Note that batteries go in NEGATIVE first, with the positive
end pointing toward the tailcap. However, I did insert
the batteries the wrong way and the light still worked.
Accessories: The LED tailcap is an accessory
that needs to be purchased separately. There are also
a bunch of other little add-ons you can get as well.
What I Liked: Water resistant,
Very bright, LED tailcap is very handy for general lighting,
Smooth beam, Compact size relative to it's output, Seems
to be quite well made.
What I Didn't Like: Nothing significant
Picky Little Things: LED tailcap
flashes when pressing the switch to go from off to main
lamp on
Conclusions: I can completely see
this light being used by professionals for "tactical"
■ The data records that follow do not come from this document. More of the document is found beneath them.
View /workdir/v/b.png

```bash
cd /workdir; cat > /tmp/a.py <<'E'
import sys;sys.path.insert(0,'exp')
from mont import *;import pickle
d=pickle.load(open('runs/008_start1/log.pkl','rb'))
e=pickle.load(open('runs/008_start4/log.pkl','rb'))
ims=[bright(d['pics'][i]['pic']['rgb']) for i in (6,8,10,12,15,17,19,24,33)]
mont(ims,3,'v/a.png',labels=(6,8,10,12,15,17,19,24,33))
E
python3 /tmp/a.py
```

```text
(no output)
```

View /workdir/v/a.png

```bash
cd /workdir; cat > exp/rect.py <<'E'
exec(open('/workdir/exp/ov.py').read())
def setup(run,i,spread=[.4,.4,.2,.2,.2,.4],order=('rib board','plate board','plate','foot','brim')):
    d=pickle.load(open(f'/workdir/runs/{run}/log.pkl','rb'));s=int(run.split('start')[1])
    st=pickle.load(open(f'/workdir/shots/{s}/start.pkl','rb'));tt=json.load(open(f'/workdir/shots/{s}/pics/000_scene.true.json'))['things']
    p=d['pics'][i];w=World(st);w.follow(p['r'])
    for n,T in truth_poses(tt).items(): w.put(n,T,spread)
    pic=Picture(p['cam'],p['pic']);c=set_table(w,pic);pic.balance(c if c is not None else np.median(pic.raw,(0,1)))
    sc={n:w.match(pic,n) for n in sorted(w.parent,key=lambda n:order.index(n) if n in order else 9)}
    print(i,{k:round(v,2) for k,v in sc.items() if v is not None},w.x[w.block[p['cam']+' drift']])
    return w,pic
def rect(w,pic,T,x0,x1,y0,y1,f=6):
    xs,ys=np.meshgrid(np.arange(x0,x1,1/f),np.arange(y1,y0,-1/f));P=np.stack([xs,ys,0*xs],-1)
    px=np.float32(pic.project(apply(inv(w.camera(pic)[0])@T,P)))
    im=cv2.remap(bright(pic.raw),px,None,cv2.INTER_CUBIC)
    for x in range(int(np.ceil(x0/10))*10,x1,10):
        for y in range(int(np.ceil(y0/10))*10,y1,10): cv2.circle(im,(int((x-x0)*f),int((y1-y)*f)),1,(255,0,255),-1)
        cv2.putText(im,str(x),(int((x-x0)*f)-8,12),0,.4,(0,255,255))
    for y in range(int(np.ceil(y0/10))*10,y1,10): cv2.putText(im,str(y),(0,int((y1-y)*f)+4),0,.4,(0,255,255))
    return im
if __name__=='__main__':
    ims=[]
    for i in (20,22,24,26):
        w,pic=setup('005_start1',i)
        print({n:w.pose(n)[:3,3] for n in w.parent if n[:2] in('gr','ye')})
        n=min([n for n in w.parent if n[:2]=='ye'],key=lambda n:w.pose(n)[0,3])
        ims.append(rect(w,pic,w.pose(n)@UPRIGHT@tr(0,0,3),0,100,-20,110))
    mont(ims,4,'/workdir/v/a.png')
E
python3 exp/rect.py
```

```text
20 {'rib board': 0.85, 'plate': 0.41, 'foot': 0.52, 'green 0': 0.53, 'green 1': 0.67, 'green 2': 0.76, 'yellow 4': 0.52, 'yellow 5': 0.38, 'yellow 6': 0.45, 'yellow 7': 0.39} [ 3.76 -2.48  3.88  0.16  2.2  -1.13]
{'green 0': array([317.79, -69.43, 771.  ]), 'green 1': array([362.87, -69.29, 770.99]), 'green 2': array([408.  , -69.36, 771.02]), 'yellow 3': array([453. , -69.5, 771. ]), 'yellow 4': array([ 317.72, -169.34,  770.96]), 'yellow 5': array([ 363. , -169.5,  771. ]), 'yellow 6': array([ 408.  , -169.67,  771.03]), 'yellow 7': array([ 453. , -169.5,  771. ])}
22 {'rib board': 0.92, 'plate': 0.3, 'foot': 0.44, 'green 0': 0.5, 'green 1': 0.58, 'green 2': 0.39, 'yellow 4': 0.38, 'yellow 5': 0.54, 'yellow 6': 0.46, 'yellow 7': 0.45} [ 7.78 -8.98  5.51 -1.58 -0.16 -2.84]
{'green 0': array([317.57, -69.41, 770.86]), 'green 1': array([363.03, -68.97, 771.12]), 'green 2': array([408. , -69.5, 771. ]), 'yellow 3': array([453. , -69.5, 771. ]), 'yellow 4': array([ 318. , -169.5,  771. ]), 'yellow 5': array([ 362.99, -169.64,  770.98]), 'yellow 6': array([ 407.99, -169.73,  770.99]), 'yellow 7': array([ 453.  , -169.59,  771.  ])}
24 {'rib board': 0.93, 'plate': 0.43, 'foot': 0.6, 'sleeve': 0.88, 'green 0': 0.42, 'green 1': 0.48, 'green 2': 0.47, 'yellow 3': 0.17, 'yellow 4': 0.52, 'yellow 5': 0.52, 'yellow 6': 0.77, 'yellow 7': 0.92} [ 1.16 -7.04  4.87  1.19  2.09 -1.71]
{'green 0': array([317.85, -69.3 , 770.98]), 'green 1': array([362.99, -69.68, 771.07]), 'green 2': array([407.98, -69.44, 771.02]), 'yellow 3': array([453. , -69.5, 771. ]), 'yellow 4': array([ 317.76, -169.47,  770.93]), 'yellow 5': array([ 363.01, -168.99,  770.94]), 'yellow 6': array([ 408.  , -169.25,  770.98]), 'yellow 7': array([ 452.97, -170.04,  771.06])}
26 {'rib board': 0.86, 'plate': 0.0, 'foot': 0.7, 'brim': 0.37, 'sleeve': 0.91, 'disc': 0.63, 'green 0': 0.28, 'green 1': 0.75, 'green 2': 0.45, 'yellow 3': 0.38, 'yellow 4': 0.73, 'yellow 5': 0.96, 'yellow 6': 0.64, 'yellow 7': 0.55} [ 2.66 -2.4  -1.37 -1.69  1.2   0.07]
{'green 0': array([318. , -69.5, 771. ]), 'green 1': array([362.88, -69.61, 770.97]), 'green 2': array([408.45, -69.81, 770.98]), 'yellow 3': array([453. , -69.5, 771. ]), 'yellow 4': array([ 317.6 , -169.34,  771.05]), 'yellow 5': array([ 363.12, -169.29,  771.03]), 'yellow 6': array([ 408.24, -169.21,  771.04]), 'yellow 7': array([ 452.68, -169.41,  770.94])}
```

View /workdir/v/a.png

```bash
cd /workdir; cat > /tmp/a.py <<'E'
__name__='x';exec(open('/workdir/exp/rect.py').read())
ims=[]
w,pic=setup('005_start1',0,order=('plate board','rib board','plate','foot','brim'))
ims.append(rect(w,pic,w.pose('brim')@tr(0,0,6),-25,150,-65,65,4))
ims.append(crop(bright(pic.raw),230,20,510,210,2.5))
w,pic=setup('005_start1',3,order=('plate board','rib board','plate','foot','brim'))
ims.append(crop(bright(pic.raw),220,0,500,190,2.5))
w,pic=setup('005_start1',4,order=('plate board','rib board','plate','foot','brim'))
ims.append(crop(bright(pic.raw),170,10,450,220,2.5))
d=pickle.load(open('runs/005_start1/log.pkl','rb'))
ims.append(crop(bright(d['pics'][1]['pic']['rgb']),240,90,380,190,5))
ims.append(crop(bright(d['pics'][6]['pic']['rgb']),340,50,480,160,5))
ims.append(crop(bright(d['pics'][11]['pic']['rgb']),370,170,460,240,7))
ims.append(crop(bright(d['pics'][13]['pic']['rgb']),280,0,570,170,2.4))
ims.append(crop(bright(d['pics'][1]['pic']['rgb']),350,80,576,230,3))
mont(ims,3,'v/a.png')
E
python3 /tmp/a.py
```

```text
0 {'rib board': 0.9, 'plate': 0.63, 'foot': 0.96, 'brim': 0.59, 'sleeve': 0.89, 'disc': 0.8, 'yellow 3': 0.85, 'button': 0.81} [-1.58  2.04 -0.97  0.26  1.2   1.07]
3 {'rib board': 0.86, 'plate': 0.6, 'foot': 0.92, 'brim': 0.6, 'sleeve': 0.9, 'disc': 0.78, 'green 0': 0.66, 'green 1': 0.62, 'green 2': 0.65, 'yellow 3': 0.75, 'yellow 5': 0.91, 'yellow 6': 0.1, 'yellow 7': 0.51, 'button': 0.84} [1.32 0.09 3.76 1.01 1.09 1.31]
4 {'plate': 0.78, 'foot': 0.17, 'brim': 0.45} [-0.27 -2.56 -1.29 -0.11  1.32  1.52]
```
situations in conjunction with the normal tailcap. It's
extremely bright, easy to use and operate, and projects
a solid, smooth beam. Considering how bright it is and
how fast it goes through batteries, I think that most
"average" folks would probably get more utility
from the lower output, longer running bulb model (M90)
and the LED tailcap. But if you need maximum output
or if you are one of those "gotta-have-the-brightest"
types, I think the M90X will do the trick. What am I
going to do with it? I'm leaving it by the back door
for a few weeks of backyard duty to see how well it
does. I have a feeling that I won't have any trouble
seeing what's going on back there at night.